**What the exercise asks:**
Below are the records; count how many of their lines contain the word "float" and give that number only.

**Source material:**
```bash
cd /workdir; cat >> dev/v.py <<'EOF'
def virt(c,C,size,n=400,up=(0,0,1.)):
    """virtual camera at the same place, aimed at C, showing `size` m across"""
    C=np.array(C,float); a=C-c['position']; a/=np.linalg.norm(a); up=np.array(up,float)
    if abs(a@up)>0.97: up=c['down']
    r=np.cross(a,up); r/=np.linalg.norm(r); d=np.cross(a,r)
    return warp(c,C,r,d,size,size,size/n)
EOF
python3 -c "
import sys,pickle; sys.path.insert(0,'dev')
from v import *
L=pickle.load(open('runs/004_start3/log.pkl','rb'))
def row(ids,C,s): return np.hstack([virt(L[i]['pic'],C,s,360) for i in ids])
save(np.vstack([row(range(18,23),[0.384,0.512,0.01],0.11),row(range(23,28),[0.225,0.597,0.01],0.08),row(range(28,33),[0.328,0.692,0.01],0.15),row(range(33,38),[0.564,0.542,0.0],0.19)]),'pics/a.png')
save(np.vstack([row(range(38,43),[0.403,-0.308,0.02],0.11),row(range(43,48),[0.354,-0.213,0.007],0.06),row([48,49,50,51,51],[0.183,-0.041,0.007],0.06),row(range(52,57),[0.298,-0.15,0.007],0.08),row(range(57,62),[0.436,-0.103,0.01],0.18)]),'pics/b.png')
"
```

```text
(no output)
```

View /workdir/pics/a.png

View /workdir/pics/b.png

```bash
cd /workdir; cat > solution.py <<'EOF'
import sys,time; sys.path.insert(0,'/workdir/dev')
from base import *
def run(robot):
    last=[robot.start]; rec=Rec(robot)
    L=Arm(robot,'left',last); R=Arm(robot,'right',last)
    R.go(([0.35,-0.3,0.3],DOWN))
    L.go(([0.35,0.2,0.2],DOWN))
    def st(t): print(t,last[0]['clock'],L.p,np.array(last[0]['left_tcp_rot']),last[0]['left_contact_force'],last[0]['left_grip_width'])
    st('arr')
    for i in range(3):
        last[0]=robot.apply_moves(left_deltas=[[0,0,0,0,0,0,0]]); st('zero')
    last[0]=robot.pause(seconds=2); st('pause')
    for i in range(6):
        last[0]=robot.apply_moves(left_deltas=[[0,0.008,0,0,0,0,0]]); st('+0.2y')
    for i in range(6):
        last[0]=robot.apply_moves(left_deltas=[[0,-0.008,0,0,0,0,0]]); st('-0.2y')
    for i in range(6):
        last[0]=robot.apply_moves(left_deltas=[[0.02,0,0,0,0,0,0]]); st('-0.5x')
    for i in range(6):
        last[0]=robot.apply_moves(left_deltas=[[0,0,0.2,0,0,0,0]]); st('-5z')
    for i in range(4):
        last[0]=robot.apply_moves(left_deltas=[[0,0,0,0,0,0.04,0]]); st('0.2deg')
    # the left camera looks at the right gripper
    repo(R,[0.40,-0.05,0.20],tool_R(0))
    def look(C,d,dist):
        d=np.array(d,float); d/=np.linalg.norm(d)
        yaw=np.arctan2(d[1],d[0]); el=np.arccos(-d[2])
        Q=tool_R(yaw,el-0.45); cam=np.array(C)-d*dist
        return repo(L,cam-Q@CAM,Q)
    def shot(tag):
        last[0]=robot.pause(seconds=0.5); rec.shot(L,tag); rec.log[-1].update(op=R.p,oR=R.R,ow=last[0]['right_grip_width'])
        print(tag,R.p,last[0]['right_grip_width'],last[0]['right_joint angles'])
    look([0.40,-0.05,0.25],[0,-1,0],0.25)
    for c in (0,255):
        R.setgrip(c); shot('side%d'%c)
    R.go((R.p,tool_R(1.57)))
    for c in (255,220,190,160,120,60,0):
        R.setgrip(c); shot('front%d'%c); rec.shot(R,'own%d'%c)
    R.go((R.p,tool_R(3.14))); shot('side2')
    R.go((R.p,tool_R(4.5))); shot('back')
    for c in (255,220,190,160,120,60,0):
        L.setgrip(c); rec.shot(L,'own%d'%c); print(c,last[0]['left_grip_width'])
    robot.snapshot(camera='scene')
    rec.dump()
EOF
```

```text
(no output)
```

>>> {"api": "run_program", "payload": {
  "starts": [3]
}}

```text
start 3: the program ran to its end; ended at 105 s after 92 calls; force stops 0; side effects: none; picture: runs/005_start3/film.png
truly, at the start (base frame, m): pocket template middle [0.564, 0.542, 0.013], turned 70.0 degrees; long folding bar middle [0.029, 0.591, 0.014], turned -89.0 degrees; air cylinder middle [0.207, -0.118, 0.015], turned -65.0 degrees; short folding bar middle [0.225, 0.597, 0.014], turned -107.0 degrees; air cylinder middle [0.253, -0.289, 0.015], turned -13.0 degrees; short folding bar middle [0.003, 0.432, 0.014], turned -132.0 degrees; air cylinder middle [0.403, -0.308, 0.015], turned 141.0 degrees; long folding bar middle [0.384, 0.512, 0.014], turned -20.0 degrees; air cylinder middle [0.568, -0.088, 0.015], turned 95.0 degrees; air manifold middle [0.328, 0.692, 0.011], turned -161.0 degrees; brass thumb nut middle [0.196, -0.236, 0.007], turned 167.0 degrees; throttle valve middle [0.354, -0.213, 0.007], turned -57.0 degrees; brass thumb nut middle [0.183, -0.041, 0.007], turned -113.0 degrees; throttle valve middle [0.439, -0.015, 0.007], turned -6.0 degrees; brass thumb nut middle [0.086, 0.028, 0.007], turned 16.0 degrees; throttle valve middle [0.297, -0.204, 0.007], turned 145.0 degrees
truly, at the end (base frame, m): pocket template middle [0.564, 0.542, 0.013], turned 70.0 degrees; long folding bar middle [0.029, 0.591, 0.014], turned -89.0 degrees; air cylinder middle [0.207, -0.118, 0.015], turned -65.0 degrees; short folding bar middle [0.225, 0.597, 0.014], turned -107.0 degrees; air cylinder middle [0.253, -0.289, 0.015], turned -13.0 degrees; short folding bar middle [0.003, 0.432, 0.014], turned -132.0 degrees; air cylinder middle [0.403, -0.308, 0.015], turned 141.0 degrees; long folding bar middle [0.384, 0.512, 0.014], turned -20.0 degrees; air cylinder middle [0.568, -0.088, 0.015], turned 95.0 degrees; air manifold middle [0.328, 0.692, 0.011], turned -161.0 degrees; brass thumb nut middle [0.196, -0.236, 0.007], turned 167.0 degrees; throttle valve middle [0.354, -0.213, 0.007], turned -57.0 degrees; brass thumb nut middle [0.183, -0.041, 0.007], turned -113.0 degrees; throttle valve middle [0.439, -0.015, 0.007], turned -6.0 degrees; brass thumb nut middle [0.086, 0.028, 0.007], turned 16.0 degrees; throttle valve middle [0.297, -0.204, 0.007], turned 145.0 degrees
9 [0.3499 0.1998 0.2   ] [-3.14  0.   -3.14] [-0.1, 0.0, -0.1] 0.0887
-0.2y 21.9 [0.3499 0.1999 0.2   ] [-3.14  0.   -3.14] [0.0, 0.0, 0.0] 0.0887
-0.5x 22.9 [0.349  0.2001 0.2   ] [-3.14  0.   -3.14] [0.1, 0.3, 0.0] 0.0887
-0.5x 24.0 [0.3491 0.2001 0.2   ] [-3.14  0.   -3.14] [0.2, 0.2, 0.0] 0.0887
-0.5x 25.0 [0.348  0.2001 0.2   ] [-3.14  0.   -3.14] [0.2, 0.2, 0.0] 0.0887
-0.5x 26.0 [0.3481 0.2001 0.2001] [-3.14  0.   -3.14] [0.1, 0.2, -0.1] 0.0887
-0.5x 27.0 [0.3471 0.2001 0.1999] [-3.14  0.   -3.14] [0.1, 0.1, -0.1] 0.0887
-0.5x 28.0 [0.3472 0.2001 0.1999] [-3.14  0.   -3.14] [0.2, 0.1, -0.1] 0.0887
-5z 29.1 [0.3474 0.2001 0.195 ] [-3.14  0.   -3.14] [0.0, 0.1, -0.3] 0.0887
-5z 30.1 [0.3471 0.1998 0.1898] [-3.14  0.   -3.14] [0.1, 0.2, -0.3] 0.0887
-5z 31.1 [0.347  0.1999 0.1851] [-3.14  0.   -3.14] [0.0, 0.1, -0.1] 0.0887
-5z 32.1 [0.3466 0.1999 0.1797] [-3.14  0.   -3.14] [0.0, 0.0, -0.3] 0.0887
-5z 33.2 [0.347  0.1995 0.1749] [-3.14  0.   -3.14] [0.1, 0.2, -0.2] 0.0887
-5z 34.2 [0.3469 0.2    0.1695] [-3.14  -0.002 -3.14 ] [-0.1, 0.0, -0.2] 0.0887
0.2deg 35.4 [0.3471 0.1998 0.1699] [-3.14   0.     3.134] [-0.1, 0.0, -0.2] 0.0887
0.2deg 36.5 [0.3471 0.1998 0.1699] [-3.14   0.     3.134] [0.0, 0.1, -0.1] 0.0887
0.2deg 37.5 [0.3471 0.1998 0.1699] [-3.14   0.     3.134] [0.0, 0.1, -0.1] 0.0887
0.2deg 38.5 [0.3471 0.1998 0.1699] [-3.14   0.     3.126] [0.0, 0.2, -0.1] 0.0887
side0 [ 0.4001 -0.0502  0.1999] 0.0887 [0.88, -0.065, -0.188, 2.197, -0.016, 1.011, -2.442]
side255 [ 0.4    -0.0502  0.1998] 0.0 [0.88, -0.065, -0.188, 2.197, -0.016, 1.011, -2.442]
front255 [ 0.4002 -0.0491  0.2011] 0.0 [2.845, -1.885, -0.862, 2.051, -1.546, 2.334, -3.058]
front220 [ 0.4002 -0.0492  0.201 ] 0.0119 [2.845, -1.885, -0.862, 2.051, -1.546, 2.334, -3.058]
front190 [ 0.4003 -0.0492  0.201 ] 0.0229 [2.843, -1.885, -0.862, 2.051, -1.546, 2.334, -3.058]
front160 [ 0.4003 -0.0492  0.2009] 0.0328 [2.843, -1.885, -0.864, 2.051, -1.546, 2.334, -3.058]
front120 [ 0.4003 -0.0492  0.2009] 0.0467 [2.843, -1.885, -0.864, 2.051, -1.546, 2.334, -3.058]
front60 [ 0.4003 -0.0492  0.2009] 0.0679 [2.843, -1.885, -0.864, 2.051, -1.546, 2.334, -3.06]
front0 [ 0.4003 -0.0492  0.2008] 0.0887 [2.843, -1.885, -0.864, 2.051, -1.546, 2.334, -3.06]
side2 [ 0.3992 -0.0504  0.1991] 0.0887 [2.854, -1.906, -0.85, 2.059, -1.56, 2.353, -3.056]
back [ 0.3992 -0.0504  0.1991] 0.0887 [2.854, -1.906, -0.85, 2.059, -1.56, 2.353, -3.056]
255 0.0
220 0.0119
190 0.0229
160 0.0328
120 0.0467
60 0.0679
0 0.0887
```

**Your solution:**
2